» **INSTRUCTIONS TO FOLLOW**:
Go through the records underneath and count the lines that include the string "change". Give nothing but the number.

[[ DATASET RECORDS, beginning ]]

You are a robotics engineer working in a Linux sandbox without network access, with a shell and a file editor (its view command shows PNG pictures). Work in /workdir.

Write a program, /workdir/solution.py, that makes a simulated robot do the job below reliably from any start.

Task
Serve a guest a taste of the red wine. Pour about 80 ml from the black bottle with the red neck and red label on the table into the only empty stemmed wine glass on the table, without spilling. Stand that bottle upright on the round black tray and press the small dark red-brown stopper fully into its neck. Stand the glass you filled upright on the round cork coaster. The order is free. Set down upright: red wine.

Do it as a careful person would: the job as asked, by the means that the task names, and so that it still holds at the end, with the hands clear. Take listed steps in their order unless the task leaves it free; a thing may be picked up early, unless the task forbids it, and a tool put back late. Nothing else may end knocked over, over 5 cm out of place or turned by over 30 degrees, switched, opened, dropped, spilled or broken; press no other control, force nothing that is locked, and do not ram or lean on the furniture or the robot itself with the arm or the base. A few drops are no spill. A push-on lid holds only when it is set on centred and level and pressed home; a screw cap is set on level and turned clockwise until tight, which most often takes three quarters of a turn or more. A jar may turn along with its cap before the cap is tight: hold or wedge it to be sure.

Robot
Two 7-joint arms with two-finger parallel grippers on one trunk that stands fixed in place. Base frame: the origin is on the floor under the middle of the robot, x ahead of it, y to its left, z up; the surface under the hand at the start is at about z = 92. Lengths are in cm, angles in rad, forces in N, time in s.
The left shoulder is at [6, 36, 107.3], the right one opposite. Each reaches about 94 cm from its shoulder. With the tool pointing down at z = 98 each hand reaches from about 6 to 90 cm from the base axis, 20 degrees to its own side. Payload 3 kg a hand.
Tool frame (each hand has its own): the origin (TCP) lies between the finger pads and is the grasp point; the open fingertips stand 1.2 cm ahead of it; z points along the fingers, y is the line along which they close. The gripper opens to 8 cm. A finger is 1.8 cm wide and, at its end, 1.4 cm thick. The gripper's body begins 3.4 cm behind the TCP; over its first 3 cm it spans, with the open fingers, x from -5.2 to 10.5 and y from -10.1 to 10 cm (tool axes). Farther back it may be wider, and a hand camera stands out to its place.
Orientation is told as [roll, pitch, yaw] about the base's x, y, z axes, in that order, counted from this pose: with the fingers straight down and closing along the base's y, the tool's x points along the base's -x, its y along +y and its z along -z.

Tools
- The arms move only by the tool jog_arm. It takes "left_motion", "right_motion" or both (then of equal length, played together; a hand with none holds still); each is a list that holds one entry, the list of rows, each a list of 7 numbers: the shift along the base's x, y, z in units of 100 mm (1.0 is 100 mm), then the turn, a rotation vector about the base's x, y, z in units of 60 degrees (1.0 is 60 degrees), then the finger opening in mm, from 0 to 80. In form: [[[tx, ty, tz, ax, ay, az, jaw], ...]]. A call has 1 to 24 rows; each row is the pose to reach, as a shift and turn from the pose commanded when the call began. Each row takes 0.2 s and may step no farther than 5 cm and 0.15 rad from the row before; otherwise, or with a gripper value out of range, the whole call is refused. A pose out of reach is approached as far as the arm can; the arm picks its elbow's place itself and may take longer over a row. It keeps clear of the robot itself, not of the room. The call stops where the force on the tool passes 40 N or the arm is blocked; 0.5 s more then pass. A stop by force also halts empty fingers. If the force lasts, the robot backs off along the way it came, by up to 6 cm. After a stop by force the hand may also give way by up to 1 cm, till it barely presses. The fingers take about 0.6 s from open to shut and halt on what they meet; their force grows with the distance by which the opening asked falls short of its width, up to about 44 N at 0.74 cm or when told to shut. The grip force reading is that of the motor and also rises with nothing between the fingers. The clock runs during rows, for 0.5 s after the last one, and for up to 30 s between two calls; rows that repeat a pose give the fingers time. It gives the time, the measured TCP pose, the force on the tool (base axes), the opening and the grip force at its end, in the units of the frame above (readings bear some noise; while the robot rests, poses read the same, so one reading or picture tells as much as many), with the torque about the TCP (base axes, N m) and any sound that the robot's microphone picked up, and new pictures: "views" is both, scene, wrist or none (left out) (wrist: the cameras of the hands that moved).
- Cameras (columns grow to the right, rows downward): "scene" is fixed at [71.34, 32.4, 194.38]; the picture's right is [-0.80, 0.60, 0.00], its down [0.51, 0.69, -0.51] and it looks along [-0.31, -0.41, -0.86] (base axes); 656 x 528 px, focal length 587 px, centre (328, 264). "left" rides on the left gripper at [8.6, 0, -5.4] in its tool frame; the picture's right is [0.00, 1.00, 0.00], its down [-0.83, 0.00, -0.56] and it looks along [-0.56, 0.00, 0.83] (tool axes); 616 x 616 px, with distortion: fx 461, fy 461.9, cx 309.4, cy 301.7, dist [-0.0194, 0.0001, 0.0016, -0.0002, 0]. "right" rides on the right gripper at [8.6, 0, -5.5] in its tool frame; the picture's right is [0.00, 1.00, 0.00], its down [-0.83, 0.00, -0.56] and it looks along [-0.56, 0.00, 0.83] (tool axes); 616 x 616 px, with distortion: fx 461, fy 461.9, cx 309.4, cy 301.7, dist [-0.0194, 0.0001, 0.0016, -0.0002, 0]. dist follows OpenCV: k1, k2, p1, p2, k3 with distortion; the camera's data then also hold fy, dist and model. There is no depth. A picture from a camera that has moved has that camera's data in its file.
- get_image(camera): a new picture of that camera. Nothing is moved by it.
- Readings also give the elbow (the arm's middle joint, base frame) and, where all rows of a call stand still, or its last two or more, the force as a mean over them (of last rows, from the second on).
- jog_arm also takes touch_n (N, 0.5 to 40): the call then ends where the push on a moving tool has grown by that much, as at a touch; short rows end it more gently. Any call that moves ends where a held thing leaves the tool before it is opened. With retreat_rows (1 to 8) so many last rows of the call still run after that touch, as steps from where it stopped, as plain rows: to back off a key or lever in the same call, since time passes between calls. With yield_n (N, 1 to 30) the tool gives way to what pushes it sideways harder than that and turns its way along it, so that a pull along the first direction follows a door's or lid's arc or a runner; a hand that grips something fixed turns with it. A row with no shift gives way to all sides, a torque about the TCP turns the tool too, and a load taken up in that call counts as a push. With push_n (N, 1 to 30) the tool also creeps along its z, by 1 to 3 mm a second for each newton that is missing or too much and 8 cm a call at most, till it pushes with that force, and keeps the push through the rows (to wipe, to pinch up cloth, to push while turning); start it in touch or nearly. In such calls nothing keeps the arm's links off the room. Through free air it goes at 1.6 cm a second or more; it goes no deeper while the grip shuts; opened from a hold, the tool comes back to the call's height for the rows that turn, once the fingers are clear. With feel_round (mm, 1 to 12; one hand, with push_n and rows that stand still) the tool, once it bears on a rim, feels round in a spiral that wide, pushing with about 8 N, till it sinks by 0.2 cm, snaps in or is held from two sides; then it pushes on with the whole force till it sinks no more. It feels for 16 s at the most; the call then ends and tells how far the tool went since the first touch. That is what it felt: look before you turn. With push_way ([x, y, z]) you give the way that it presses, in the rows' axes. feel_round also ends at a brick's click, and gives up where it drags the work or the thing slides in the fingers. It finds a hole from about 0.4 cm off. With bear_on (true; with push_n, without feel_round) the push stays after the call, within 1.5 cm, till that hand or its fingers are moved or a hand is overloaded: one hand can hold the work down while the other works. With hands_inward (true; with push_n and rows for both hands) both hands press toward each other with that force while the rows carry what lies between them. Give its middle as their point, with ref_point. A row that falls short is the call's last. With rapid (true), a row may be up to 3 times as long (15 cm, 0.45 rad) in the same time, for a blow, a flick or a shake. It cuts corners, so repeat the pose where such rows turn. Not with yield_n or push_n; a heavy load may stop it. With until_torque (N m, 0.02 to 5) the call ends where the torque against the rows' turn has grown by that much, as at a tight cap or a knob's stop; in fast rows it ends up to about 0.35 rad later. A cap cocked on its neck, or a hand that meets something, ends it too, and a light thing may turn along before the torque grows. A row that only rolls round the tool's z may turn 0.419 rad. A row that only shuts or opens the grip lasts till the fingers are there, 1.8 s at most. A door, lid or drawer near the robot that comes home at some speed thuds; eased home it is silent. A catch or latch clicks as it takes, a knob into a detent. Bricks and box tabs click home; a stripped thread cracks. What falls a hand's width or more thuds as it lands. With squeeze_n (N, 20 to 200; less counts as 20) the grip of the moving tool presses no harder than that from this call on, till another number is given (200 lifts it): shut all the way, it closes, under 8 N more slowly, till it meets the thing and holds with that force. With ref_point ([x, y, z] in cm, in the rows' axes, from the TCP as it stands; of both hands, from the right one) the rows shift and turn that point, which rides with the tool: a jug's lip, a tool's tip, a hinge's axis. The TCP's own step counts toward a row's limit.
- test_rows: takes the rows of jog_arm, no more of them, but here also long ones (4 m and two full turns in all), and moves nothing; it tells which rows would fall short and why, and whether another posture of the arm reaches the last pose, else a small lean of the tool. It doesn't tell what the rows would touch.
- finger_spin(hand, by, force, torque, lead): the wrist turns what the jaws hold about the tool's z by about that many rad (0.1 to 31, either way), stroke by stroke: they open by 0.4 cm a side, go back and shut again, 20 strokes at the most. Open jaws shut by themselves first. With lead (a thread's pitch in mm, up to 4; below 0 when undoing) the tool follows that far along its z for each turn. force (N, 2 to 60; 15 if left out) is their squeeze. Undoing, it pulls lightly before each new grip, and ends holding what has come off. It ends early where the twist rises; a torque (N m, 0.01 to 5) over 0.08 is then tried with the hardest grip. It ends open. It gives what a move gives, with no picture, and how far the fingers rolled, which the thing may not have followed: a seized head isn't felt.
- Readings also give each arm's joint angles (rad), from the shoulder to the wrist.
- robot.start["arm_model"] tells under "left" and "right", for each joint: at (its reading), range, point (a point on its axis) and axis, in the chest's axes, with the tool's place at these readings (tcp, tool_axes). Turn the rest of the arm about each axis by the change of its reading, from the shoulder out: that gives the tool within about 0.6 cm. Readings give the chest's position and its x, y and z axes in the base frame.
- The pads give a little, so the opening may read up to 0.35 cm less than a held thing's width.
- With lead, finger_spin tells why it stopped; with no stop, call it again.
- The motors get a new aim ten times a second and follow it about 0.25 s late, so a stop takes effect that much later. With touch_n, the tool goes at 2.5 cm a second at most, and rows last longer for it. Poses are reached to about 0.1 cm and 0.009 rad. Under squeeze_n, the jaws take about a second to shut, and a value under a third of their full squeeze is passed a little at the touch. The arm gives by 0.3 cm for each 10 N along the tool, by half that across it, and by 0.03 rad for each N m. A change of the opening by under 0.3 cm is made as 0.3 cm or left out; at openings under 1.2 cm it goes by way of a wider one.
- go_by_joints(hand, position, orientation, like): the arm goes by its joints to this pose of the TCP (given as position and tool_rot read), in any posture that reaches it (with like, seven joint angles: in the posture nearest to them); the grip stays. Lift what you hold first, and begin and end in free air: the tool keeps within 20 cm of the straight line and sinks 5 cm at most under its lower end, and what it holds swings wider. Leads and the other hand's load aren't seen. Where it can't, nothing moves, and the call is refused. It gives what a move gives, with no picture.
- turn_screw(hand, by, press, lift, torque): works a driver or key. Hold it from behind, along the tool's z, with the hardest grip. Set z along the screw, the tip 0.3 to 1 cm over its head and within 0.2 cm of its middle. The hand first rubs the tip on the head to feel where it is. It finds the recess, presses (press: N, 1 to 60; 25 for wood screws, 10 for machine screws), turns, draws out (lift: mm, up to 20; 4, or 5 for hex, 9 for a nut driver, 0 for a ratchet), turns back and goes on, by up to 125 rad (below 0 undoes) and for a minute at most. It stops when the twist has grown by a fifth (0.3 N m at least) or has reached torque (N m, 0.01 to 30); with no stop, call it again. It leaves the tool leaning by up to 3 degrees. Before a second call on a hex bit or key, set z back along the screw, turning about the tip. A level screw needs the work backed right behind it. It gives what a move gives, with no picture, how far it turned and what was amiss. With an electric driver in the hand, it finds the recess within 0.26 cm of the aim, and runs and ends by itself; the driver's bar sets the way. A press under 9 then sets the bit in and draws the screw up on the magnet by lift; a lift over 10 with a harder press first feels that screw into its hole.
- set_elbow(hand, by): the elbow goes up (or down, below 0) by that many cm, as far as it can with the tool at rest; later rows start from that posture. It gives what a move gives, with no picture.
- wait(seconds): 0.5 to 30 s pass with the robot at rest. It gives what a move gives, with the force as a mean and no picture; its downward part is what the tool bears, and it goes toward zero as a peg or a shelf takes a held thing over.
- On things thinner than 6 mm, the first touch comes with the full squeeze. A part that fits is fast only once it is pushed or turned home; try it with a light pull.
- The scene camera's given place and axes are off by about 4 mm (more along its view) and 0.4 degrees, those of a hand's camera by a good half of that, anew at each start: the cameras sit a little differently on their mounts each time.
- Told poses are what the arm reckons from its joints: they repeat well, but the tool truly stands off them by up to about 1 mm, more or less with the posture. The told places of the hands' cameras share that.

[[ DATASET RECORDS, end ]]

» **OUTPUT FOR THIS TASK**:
2